Rates on easy-access ISAs followed a similar trajectory, starting at 0.83% in March, before lockdown measures were imposed, before dropping to 0.63% in May and hitting just 0.45% today.

Currently, more than a third of savers’ money, a total of £176 billion, earns just 0.1% interest or less. 

If that £176 billion was shifted to accounts paying 0.5% interest, savers would earn £704 million more interest a year, Paragon calculated.

17 easy-accounts are currently paying more than that, with the best buy, income bonds from NS&I, the UK’s state-owned savings bank, paying 1.16%. 

Paragon’s data covers money deposited into savings accounts from CACI, which include the UK’s largest banks and building societies, and smaller savings providers like Ford Money and Shawbrook Bank which regularly offer market-beating interest rates. It echoes figures from the Bank of England, which found savers stashed away £30 billion in March and April, three times as much as they saved in the first two months of the year.

But while deposits into instant-access accounts have surged, the amount of money held in fixed-term or notice accounts fell. Savers clearly want easy access to their cash as the economic ground shifts beneath their feet, a senior banker at a challenger savings bank said.

“The lockdown has seen savers lock down their spending, but they aren't prepared to lock down their savings, they want it close to hand. People are spending less, withdrawing from savings less and topping up savings more. What they are saving they want quick access to given the economic uncertainty, which is very sensible,” the anonymous banker said.

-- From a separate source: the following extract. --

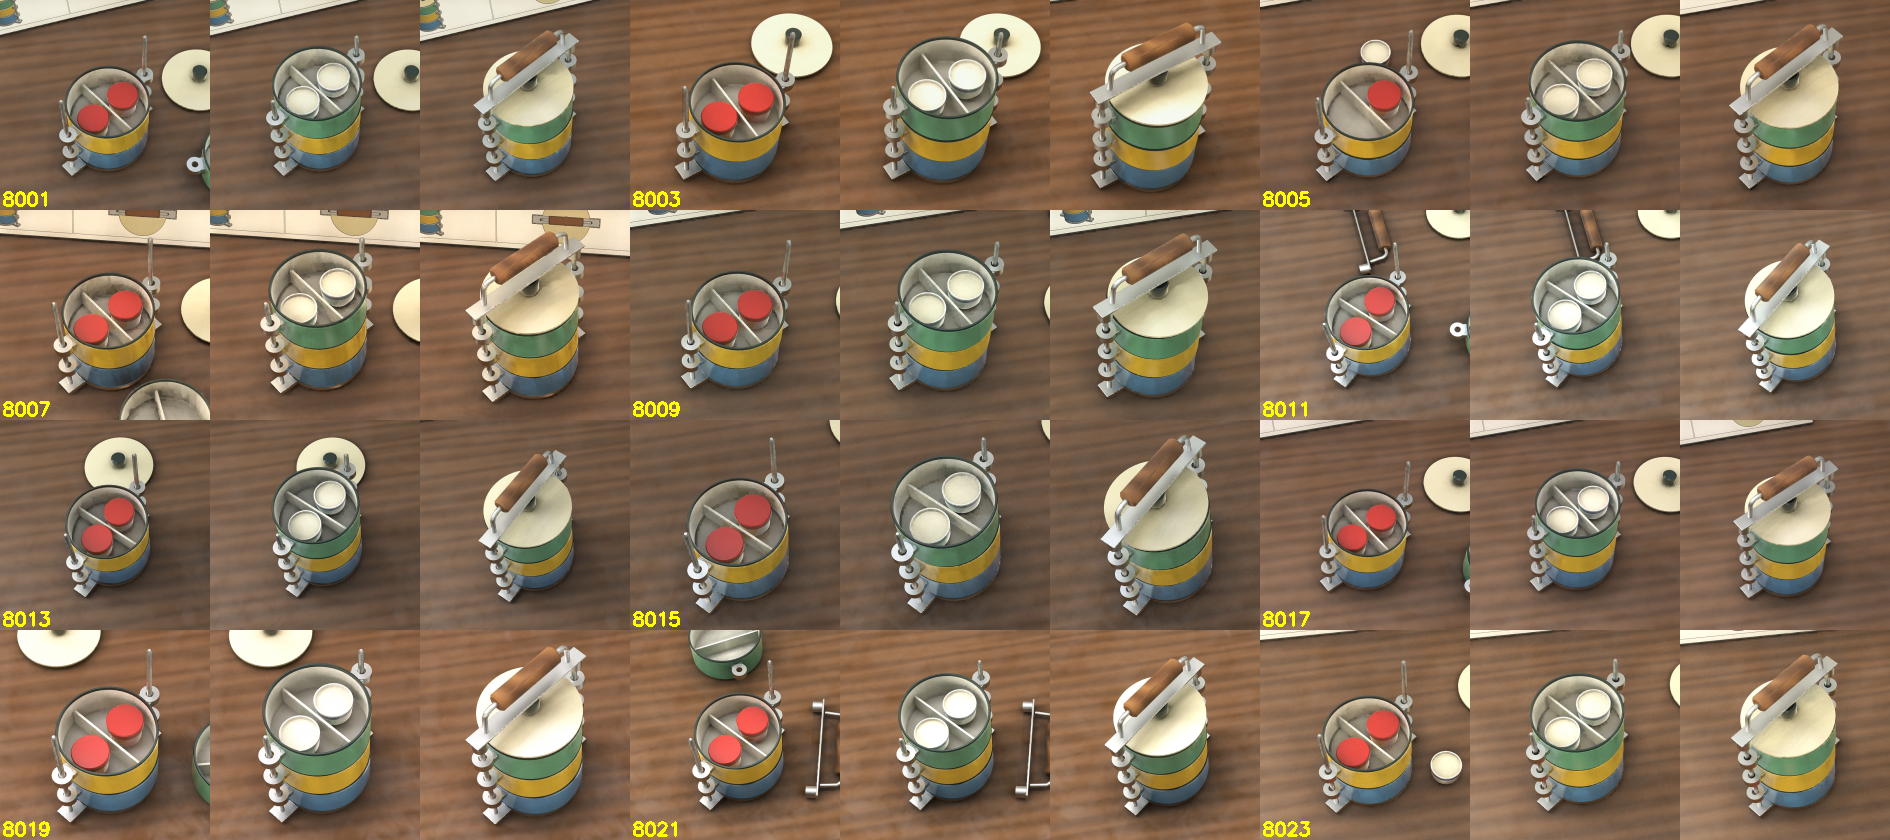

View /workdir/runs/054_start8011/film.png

While the coronavirus crisis has thrown the UK economy into turmoil, some households have come out ahead, as their commuting and entertainment expenses have fallen. The Office for National Statistics (ONS) calculated that lockdown restrictions have prohibited an average of £182 a week of household spending. 

Fortunate households are putting those saved pounds into savings accounts or using them to pay off debts. A record £7.4 billion of credit card and loan debt was cleared in April.

But while some are seeing a windfall, other households are facing spiralling debts. Debt advice charity StepChange has estimated that 4.6 million households have already racked up £6 billion in debt as they default on bills and rely on credit cards to make ends meet.

So the savings bonanza is largely limited to the wealthy. According to the Resolution Foundation, two in five high-income households have seen monetary gains during the pandemic, compared to just one in eight low-income families.